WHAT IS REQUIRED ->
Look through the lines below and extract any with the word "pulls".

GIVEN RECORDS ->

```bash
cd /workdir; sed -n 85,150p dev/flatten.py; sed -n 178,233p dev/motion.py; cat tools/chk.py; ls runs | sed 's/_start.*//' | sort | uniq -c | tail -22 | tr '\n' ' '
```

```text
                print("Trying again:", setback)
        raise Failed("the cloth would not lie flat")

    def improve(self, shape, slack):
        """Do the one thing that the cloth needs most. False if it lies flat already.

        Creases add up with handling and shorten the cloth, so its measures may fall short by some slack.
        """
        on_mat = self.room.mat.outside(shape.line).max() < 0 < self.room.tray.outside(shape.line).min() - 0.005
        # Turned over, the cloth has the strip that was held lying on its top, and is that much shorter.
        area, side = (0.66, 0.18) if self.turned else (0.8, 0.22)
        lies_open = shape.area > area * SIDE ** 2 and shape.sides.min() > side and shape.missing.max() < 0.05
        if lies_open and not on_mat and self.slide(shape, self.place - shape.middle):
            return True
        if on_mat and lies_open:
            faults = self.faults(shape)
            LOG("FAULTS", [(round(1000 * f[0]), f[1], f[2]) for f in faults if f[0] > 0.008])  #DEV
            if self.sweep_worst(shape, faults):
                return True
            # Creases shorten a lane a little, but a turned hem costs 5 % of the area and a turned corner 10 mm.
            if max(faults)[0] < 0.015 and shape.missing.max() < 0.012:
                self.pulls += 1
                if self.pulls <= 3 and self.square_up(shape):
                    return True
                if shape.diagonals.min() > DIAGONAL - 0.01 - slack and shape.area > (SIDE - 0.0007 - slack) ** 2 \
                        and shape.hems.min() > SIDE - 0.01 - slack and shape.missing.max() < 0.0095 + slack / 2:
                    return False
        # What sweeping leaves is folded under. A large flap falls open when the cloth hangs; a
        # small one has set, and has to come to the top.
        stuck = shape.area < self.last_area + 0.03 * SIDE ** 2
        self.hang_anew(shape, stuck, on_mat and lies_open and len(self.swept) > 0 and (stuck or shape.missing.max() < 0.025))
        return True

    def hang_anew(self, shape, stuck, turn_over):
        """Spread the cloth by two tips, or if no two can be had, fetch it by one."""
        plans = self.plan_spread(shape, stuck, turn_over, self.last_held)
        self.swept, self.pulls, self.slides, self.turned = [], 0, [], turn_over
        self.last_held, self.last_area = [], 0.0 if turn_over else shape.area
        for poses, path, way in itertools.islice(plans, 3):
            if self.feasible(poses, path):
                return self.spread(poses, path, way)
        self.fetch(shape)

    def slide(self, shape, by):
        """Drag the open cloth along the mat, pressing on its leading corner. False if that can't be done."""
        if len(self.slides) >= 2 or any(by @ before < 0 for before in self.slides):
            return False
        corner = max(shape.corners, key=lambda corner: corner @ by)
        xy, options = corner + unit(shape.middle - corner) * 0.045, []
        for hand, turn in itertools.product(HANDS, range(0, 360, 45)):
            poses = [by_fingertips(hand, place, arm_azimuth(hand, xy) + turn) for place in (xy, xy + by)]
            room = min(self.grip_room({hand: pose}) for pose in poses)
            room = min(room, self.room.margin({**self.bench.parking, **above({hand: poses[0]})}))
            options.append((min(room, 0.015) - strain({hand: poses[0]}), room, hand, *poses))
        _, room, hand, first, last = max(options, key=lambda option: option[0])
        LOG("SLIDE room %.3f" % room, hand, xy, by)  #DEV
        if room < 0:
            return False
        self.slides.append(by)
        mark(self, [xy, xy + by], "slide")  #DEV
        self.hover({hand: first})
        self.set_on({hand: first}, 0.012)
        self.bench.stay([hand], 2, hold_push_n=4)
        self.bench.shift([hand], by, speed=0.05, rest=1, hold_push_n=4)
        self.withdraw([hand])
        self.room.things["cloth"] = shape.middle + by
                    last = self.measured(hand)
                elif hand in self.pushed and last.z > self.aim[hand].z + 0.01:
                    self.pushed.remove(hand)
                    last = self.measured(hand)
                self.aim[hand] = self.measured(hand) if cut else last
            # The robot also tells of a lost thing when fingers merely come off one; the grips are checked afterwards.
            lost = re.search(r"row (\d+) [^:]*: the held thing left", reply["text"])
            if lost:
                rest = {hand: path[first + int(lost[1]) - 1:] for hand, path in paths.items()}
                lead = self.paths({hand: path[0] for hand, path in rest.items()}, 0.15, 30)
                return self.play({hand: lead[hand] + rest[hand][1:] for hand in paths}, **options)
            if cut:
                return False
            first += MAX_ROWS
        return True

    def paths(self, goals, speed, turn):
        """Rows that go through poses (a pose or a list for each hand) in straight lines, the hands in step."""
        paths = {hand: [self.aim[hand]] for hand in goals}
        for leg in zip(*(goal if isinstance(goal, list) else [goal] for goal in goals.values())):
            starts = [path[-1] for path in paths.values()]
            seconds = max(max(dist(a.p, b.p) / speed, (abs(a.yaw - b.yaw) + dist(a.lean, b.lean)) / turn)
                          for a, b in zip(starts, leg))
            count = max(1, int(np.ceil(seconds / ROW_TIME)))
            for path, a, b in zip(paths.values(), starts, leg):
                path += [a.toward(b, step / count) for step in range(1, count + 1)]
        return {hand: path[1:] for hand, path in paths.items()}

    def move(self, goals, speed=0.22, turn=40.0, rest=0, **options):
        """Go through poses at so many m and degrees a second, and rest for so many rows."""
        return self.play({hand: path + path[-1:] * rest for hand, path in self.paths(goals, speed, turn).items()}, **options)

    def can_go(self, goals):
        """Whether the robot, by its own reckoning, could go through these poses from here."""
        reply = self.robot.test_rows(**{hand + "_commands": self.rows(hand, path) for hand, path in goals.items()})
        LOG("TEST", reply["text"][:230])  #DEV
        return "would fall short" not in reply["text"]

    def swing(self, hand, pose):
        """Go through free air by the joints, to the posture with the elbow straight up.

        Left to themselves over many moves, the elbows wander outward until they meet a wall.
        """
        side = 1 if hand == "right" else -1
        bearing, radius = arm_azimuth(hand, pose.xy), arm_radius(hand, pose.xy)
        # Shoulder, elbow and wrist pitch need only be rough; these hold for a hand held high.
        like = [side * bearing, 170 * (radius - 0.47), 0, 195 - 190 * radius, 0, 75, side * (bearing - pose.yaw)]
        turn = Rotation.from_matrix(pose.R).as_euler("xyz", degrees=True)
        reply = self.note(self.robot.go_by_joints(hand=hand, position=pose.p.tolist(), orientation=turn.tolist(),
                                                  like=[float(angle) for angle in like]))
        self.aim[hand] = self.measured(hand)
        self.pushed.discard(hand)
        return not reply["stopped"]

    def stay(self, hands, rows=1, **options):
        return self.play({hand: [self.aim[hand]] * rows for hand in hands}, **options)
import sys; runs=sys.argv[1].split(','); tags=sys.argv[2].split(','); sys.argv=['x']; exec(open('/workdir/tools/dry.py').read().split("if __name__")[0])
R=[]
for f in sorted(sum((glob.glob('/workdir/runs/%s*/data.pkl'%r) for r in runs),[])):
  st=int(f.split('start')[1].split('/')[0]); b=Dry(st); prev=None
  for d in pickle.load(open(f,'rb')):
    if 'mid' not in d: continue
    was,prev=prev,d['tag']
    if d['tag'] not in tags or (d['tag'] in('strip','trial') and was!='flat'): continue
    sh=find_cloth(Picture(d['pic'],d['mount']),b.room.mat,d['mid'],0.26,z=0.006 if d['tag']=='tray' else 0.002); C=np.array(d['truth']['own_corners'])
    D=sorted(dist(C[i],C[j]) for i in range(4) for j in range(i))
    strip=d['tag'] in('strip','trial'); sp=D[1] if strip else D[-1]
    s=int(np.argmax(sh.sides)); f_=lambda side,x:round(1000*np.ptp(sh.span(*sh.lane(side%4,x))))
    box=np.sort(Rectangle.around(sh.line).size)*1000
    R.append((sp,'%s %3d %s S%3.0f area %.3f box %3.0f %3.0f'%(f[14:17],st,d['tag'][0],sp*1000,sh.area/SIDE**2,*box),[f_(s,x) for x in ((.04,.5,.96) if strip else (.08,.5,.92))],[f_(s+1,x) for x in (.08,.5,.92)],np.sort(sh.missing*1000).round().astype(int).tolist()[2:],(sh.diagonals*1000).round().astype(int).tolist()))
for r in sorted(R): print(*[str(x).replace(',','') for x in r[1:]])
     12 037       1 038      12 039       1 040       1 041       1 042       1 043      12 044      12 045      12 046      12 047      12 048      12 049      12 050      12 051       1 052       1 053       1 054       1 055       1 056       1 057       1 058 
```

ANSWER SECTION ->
                self.pulls += 1
                if self.pulls <= 3 and self.square_up(shape):
        self.swept, self.pulls, self.slides, self.turned = [], 0, [], turn_over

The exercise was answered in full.